Question

If the time period of oscillation of a liquid drop is given by $T=k\sqrt{\frac{\rho r^{4}}{\sigma}}$, where $\rho$ refers to its density, $r$ its radius and $k$ is a dimensionless constant, then $\sigma$ has the units of

• A. surface
• B. restoring force
• C. coefficient of viscosity
• D. vapour pressure
• E. surface tension

Hint:

While the symbol $\sigma$ is often used for surface tension ($[MT^{-2}]$), in dimensional analysis problems, you must trust the math of the provided equation over common symbols.
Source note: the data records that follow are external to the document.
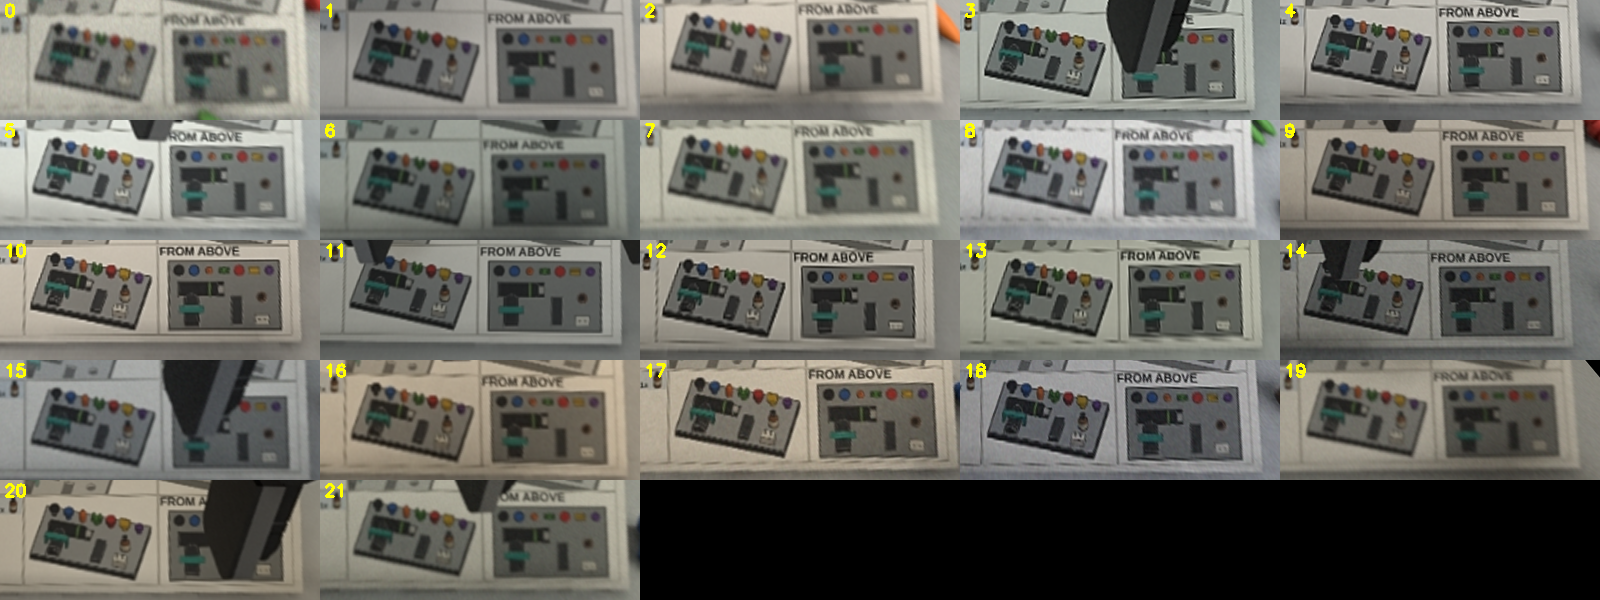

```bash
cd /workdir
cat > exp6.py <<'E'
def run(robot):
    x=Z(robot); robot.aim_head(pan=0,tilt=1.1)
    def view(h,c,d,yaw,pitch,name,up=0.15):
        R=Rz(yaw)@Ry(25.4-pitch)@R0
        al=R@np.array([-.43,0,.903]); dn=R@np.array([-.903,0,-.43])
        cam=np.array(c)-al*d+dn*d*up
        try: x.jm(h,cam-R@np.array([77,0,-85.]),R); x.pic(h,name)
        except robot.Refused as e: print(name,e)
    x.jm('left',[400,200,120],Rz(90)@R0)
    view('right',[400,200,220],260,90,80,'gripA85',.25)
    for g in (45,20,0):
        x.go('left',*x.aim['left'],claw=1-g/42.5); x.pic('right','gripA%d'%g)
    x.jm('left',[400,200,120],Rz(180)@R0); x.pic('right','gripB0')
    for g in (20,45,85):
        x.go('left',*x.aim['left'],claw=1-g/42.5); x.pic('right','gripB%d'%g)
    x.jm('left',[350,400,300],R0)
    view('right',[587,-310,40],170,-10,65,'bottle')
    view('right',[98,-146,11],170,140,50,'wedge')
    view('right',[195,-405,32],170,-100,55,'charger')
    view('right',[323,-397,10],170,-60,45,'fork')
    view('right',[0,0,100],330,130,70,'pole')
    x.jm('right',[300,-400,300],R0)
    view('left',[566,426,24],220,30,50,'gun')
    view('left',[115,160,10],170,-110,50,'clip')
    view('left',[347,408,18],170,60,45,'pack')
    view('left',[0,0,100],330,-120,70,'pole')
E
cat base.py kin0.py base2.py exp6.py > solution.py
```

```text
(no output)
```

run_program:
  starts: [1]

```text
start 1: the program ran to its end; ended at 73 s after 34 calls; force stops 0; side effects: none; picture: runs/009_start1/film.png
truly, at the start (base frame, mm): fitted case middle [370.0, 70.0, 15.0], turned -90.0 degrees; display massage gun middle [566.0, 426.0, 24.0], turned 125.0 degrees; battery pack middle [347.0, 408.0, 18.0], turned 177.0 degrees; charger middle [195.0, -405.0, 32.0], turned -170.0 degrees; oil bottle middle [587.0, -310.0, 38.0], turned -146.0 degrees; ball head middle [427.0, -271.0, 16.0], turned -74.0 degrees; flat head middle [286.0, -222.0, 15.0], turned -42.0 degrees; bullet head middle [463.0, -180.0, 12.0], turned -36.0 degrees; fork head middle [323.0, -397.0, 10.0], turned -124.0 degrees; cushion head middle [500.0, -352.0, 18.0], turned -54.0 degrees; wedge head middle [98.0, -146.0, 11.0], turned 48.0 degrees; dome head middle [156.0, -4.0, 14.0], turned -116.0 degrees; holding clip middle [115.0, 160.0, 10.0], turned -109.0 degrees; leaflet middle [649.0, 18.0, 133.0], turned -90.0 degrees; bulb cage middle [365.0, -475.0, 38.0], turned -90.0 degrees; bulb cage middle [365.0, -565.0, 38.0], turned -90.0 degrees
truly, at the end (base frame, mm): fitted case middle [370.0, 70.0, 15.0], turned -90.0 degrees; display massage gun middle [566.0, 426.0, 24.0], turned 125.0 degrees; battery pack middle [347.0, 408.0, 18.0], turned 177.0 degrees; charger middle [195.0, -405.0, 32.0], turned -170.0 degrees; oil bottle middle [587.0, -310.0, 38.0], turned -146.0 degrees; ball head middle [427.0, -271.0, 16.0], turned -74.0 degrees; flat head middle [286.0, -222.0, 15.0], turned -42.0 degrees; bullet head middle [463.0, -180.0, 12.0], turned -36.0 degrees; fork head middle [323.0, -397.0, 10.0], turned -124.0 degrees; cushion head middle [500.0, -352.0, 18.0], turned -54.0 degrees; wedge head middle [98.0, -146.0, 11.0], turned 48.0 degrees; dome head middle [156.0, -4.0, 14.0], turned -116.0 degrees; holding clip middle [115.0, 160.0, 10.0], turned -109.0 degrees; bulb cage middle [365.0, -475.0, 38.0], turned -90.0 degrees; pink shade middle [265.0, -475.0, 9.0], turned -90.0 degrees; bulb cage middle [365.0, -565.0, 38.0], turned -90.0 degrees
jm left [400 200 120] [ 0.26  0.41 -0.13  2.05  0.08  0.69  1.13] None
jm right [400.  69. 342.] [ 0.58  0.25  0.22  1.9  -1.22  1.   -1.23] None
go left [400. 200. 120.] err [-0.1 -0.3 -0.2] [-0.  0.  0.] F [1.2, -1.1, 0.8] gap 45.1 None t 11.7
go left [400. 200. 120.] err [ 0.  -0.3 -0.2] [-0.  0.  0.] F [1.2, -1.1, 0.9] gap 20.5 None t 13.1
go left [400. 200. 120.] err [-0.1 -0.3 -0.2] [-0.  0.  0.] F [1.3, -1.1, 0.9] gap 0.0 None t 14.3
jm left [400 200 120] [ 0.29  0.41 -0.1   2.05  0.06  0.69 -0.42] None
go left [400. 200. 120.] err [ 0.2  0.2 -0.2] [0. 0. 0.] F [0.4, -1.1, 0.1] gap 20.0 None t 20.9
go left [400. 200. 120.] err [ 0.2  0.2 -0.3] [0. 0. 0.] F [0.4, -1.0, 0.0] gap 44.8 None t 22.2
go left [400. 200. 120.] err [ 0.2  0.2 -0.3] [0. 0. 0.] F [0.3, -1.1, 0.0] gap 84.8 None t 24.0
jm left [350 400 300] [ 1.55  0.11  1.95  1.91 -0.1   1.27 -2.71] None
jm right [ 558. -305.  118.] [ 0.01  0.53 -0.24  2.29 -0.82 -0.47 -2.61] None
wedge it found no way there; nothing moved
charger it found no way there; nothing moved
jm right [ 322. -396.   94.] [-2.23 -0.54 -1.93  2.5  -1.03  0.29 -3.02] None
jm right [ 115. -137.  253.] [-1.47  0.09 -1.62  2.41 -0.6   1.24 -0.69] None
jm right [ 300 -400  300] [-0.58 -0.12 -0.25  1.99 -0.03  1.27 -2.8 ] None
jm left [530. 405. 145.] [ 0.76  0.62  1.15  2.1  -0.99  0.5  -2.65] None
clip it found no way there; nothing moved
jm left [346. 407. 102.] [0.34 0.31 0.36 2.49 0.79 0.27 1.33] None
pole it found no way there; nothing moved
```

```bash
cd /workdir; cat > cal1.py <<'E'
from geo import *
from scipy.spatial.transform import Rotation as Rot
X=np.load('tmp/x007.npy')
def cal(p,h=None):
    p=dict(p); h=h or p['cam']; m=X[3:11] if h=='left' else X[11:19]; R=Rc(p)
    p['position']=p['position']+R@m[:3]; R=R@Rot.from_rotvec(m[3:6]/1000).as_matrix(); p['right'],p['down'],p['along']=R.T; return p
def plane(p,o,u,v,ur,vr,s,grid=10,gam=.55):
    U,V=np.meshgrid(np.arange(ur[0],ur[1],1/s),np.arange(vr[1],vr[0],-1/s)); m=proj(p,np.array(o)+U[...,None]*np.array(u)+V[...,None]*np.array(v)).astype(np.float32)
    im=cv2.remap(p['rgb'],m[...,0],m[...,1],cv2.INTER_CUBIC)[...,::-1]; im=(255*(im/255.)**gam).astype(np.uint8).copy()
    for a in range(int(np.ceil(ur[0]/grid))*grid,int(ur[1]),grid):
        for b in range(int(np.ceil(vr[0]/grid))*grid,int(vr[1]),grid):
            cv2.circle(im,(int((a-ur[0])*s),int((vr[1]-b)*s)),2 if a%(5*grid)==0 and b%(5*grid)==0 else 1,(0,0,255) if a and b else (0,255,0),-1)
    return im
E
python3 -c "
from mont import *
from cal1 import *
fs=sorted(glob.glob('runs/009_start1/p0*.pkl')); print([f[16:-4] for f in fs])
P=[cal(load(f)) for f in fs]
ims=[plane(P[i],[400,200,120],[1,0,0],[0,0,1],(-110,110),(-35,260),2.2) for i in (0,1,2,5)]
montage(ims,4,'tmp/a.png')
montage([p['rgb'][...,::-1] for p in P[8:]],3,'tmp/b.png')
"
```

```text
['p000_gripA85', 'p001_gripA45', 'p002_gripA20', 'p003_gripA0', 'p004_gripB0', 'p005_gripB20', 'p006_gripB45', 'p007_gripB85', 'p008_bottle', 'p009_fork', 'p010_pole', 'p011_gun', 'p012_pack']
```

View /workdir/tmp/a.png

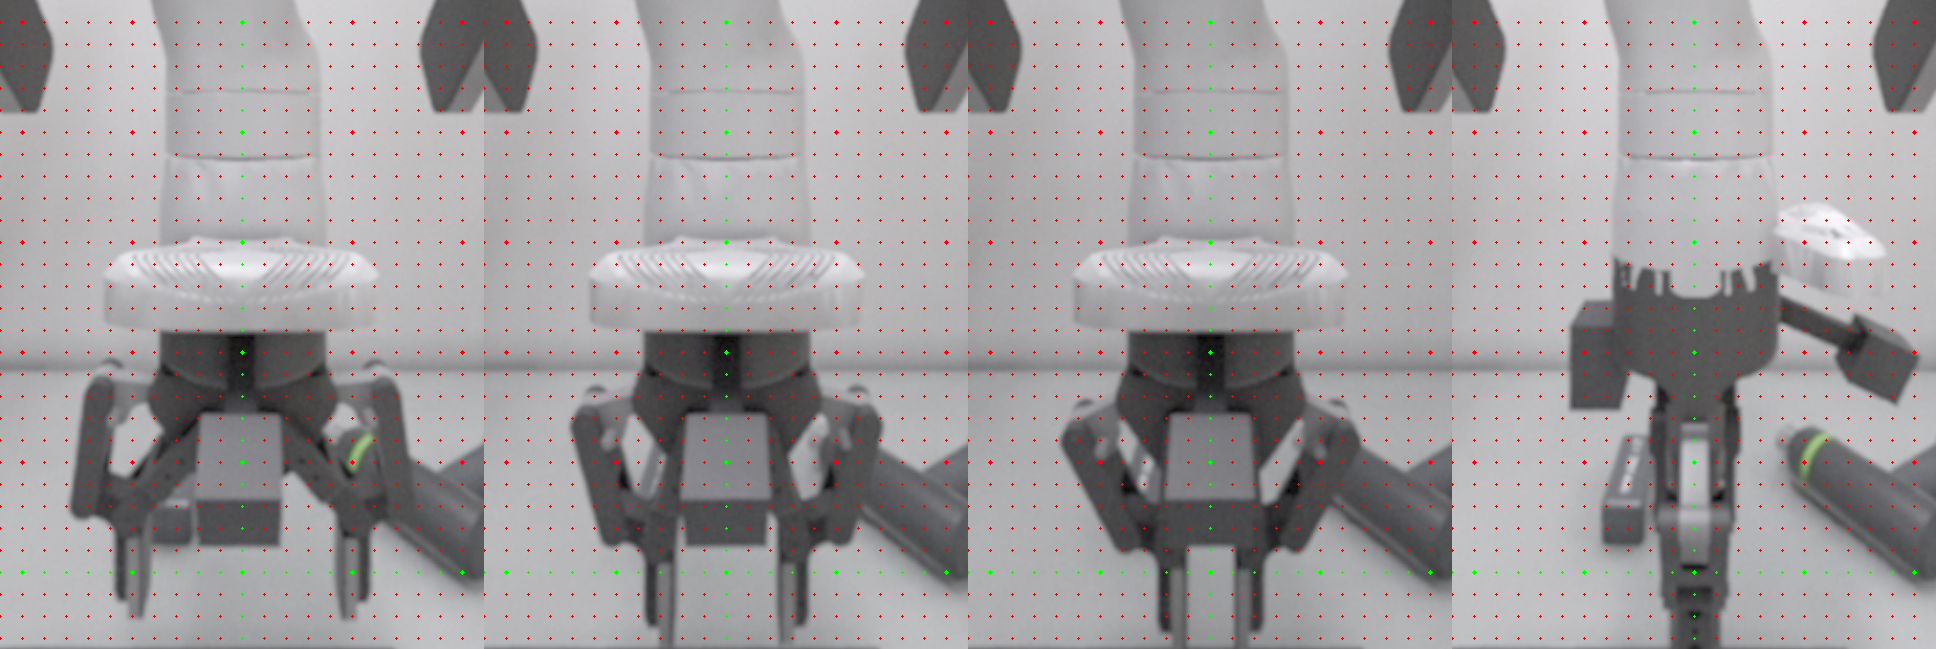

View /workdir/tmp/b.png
Here, the extra $r$ factor in $r^4$ shifts the result from surface tension to force.

Answer 1

The Correct Option is B

Concept:
Physics - Dimensional Analysis.
Step 1: Isolate $\sigma$ in the given equation.
Given: $T = k\sqrt{\frac{\rho r^4}{\sigma}}$
Square both sides to remove the root: $$ T^2 = k^2 \frac{\rho r^4}{\sigma} $$ Rearrange to solve for $\sigma$: $$ \sigma = \frac{k^2 \rho r^4}{T^2} $$
Step 2: Substitute dimensions of known quantities.

• $k$ is dimensionless.
• Density ($\rho$): $[ML^{-3}]$
• Radius ($r$): $[L]$
• Time ($T$): $[T]$

Step 3: Calculate dimensions of $\sigma$.
$$ [\sigma] = \frac{[ML^{-3}] \cdot [L]^4}{[T]^2} $$ $$ [\sigma] = \frac{[ML^{1}]}{[T]^2} = [MLT^{-2}] $$
Step 4: Identify the physical quantity.
The dimensions $[MLT^{-2}]$ correspond to Force.
Comparing this with the given options, $\sigma$ behaves as a force in this specific formula context.